Vladimir Nabokov has been, and remains, one of the most controversial and polarizing writers. His critics describe him as a self-indulgent stylist, who was deliberately elitist, obscure and, worse, a purveyor of sophisticated pornography. His admirers — this reviewer is among them — consider his large body of work as brilliant and visionary. As Robert Alter puts it, “The sheer quantity and variety of his literary output, through constant economic hardship, traumatic bereavement, romantic involvement, and occasional bouts of debilitating illness, are astounding.” Born in an aristocratic family in Saint Petersburg that became Leningrad, he eschewed politics to a great extent while adhering to his father’s staunch liberal outlook. His father was murdered by a right-wing extremist. Nabokov’s brother was arrested by the Nazis for being a homosexual and died in a concentration camp. The bearing these traumatic experiences had on his work, such as Invitation to a Beheading, is referred to by Alter.

Given his anti-communist stance till as recently as 1987, Nabokov was a forbidden writer in the country of his origin, read only clandestinely. His switch from Russian to English and the international success and acclaim of what is arguably his most controversial novel, Lolita, written almost three-quarters of a century ago, made him persona non grata for the Soviet regime, which described him as a scandalously indecent writer. Nabokov, however, argued that Lolita’s protagonist, Humbert Humbert, considered himself to be monstrous and had been institutionalized in asylums several times for his insanity. The reader is deliberately made most uncomfortable because the middle-aged Humbert describes in the first-person his brutally carnal acts with a helpless pubescent girl. Alter suggests that, “Nabokov, devoted as he was to the supreme importance of art, had been concerned… with the phenomenon of the perverted artist, the person who uses a distorted version of the aesthetic shaping of reality to inflict suffering on others...” Alter is of the view that the “central paradox” of Lolita and what makes it a “great” novel is that it is not just the story of a psychopath but also one that “simultaneously recoils from its narrator and is drawn into both the anguish and the lyric exuberance of his point of view.”

He elaborates on such other Nabokov novels as Pale Fire, Speak, Memory and Ada.
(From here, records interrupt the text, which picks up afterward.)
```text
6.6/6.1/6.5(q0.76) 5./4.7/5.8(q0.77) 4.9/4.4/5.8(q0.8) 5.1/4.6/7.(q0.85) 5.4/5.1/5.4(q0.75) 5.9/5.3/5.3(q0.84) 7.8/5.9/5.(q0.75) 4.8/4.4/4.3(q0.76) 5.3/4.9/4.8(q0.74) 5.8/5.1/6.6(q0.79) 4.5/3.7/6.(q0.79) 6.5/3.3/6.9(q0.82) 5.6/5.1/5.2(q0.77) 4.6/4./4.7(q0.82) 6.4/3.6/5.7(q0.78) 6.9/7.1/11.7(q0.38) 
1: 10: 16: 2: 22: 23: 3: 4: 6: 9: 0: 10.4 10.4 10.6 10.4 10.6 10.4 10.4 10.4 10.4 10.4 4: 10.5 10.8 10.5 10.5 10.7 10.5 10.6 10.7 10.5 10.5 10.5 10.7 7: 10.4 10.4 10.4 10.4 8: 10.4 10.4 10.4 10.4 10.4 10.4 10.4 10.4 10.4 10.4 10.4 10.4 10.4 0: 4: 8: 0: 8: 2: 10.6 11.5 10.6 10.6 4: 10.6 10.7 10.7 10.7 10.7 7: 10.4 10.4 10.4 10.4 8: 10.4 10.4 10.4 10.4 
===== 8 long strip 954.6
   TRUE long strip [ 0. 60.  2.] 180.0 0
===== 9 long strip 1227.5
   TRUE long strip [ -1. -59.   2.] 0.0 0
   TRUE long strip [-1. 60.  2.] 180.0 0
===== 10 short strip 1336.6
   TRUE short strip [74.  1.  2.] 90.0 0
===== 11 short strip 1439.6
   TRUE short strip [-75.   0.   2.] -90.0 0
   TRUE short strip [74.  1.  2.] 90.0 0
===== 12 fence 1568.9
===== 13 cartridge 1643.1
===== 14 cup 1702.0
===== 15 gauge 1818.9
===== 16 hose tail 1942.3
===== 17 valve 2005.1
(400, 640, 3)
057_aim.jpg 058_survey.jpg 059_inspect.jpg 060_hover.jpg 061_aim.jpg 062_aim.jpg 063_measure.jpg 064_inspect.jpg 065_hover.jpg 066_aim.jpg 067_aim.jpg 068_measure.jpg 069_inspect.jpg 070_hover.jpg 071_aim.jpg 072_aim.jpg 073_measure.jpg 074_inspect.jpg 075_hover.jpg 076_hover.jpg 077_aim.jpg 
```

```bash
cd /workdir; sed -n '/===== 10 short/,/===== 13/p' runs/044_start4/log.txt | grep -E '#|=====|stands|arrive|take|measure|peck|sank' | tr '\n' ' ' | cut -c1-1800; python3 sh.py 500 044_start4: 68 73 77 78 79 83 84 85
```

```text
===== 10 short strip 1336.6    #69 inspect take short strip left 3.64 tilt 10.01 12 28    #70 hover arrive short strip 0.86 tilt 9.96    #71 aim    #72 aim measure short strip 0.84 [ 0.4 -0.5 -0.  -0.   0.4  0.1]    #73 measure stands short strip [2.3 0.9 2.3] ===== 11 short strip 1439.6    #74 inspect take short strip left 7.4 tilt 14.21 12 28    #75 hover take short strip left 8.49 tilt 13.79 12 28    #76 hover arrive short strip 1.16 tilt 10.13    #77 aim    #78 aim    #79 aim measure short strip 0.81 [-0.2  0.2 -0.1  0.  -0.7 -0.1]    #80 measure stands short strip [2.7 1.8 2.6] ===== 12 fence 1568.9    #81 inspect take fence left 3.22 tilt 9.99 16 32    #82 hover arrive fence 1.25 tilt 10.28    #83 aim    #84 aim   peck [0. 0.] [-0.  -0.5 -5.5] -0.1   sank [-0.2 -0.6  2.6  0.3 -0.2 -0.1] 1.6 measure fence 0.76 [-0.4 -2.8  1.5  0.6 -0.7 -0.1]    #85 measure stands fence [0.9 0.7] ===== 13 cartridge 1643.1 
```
Ada, which is about the taboo topic of brother-sister incest, was written when Nabokov was 70. It is “ambitious, formally elaborate, fantastically inventive… [and] was... intended as a culmination of the distinctive artistic enterprise to which he devoted half a century.”

Alter describes Nabokov’s novels as “elaborately inventive” games of chess that he plays with his readers, “perhaps excessively ingenious and rather too cerebral”, but that he was also compassionate while “evoking the plight of the helpless” and prodding their “moral imagination”. Nabokov demanded a lot from his readers for he was rather fond of “word games... coded signals and cunning literary allusions but perhaps above all in the elegant shapeliness and invented zest of his style”.

Alter elaborates on Nabokov’s dislike for Sigmund Freud, Joseph Conrad, Thomas Mann, Jean-Paul Sartre and Albert Camus. At the same time, he expressed Nabokov’s admiration for Charles Dickens, Jane Austen, James Joyce, Franz Kafka, Fyodor Dostoevsky and Leo Tolstoy.

This is a book meant not only for Nabokov’s fans but also for students and teachers of literary criticism.